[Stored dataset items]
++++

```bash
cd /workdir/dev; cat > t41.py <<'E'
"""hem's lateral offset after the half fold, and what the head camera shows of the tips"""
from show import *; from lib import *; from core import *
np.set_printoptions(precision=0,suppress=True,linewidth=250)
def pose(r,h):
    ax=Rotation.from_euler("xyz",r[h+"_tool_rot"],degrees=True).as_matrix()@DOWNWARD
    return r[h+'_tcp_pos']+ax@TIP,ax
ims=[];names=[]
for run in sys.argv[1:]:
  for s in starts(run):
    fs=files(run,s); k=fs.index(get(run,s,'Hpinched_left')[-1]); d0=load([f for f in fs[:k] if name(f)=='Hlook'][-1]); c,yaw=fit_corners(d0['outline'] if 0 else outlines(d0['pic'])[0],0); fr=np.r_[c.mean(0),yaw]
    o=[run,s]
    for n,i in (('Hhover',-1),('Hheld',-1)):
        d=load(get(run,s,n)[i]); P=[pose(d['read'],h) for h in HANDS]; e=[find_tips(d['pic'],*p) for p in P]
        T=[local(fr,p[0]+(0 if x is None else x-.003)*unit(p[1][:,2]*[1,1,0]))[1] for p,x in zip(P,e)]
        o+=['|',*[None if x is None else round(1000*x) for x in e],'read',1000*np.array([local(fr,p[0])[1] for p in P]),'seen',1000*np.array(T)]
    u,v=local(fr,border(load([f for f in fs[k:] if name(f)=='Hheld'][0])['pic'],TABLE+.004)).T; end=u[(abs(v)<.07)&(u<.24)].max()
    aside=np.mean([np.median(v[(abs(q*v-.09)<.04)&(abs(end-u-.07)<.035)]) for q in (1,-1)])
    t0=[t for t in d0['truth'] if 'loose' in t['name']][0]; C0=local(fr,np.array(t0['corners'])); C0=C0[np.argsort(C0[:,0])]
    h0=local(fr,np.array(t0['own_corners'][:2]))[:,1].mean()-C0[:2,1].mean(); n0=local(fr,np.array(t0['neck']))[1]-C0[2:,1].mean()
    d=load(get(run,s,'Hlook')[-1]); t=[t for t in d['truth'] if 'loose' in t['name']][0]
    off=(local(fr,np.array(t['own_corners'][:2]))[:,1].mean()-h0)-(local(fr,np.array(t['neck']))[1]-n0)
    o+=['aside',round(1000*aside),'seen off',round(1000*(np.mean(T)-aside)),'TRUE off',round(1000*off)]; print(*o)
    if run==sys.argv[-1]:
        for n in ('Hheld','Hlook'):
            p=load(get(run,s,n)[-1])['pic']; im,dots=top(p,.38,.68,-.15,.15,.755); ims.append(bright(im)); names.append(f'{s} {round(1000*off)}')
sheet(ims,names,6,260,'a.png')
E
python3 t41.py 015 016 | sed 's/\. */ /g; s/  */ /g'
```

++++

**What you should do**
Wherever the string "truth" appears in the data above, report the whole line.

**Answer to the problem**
    t0=[t for t in d0['truth'] if 'loose' in t['name']][0]; C0=local(fr,np.array(t0['corners'])); C0=C0[np.argsort(C0[:,0])]
    d=load(get(run,s,'Hlook')[-1]); t=[t for t in d['truth'] if 'loose' in t['name']][0]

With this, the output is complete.